A debt consolidation loan is a financial product that lets you merge multiple debts into one loan with one monthly payment. You can use this loan to pay off credit cards, personal loans, lines of credit, overdrafts, or other sources of debt.

A significant advantage of borrowing money with a debt consolidation loan is that it often has a lower interest rate than your existing debts – so people typically stand to save money on their debts in the long run.

By consolidating your debts you may also simplify your finances significantly – making it easier to keep track of payments and less likely to miss them.
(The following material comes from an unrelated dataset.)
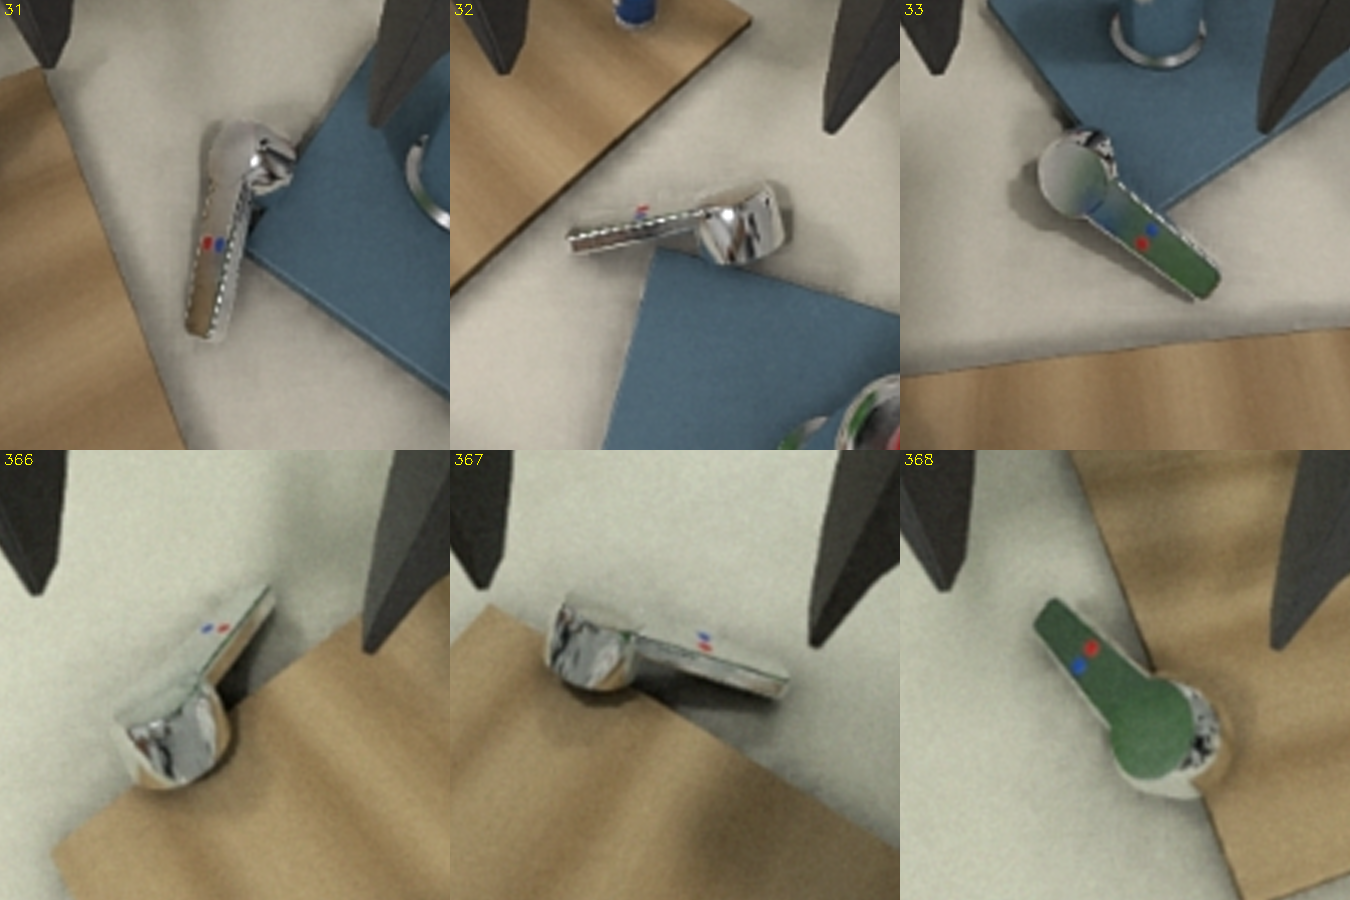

Although potentially appealing, qualifying for a debt consolidation loan can be tricky – especially if your credit score is low or you’re behind on payments. Some lenders may require collateral like home equity to secure the loan, which puts your assets at risk if you default.

It’s also important to be strict with your finances if you decide a consolidation loan is right for you. Without a disciplined approach to budgeting, you might find yourself accumulating new debt while paying off the consolidation loan and making your situation worse.

Talking to a credit counselling service before getting a consolidation loan can help you have a realistic plan to pay off your debt and avoid future financial problems.

Pros

  • Simplifies debt management by combining multiple payments into one monthly loan payment
  • Potentially lower interest rates compared to individual debts
  • Can improve cash flow with a lower monthly payment
  • May improve credit score if payments are made on time
  • Provides a clear timeline for paying off debts

Cons

  • Requires a satisfactory credit score to qualify
  • Often requires collateral, putting assets at risk
  • Can lead to accumulating more debt if spending isn’t controlled
  • May come with fees or higher interest rates for those with poor credit
  • Does not address the root causes of debt, such as overspending or poor financial education and habits

Credit Card Balance Transfer

A credit card balance transfer is a way to consolidate debt that involves moving high-interest credit card debt to a new credit card with a lower interest rate, often 0% for a certain period.

This means you can pay off your existing credit card debt without incurring interest charges – and pay down the principal balance faster while potentially saving money on interest.

The process involves applying for a new credit card that offers a balance transfer. If approved, you transfer your existing balances to the new card.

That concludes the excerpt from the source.